Characterization of four nucleic acid-binding single-chain Fv fragments by direct and competitive solid-phase radioimmunoassays

• Published in: The Journal of biological chemistry Vol. 269; no. 52; pp. 32957 - 32962
• Main Authors: Kuderova, A, Tanha, J, Lee, J S
• Format: Journal Article
• Language: English
• Published: United States American Society for Biochemistry and Molecular Biology 30.12.1994
• Subjects: Amino Acid Sequence; Base Sequence; Binding Sites; Cell Line; DNA - metabolism; Immunoglobulin Fragments - metabolism; Molecular Sequence Data; Oligodeoxyribonucleotides; Radioimmunoassay
• ISSN: 0021-9258; 1083-351X
• DOI: 10.1016/S0021-9258(20)30084-3

The heavy- and light-chain variable region genes of four different nucleic acid-binding antibodies (Jel 274 and Jel 72 (specific for duplex DNA), Jel 103 (specific for poly(rI)), and Jel 318 (specific for DNA triplexes)) were cloned. Single-chain Fv fragments (scFv) in which the heavy and light chains were joined by a linker were constructed by polymerase chain reaction. The linker of 21 amino acids also served as a tag since it consisted of a repeating heptapeptide that was recognized by a specific antipeptide antibody. scFv were expressed in the cytoplasm of Escherichia coli as inclusion bodies.
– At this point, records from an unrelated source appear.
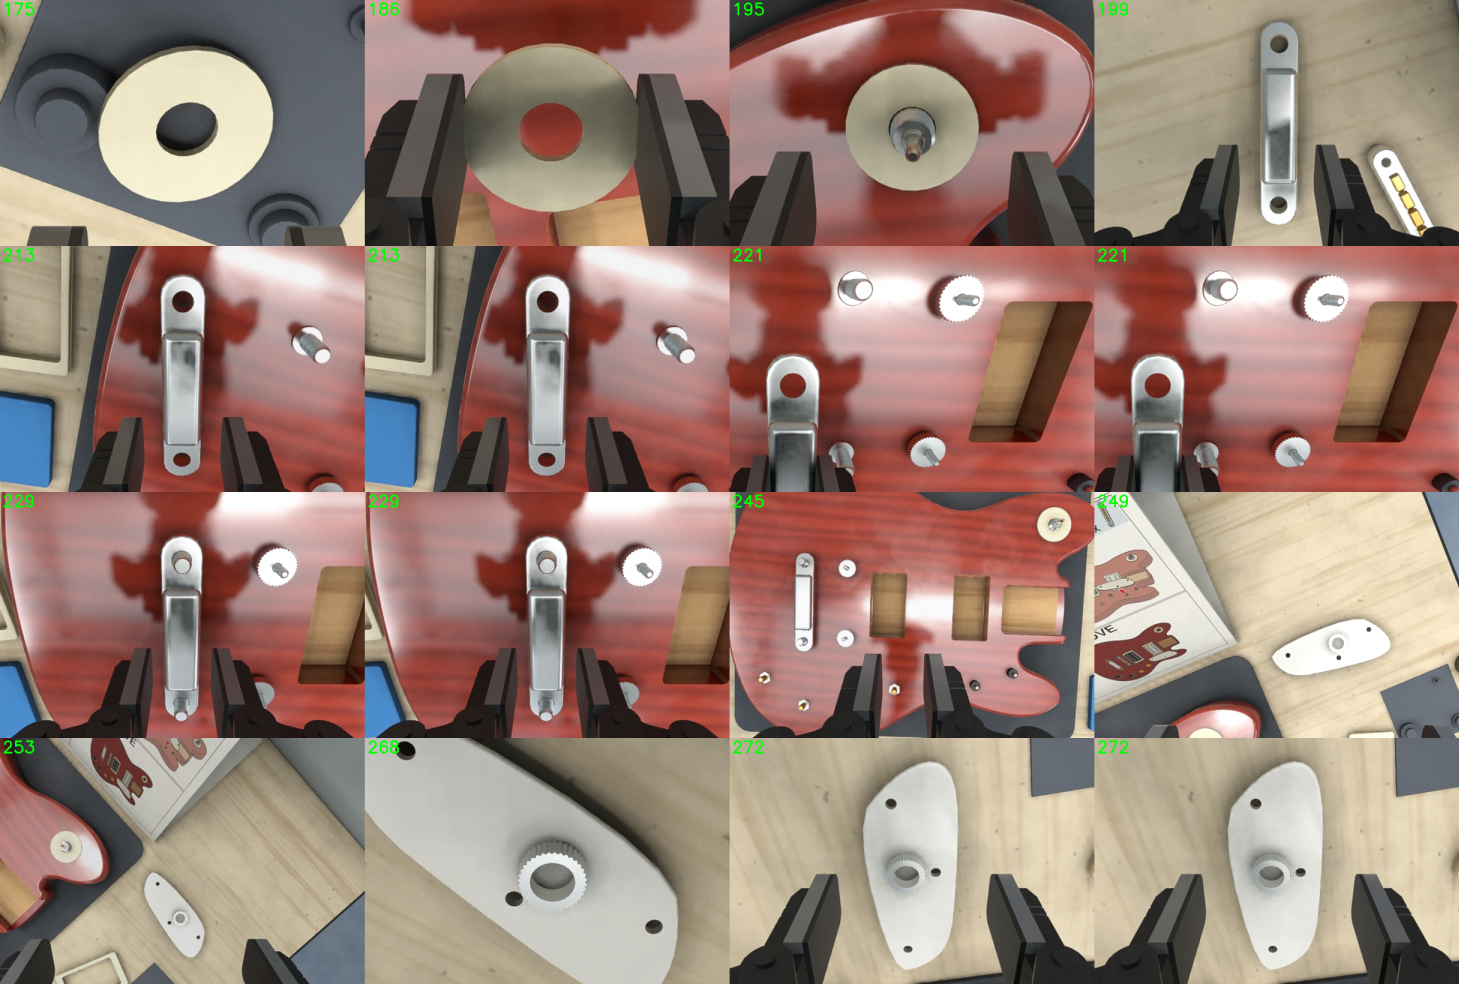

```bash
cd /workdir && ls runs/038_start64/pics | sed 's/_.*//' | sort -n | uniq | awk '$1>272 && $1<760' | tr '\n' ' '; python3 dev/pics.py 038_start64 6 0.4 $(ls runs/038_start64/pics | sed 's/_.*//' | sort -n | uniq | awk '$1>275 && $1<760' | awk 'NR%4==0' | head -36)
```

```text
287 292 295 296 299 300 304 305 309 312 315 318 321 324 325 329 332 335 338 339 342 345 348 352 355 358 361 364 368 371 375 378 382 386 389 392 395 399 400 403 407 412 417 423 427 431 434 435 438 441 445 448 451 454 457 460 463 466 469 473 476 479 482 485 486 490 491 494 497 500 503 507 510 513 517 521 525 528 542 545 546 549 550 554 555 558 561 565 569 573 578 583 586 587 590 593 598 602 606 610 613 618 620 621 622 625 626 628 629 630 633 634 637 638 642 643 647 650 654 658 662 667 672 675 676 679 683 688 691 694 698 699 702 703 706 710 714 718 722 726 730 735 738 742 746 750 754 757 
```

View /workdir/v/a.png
After purification and renaturation, a cross-linking assay was used to demonstrate that > 90% of scFv were in the form of monomers. The specificity of scFv was analyzed by both direct and competitive solid-phase radioimmunoassays. scFv.103 retained its specificity for poly(rI), whereas the other three scFv still bound the original antigen, but subtle changes in the overall specificity were noted. Thus, in some cases, the conformation of the binding site may be different in the context of an scFv compared with the original IgG.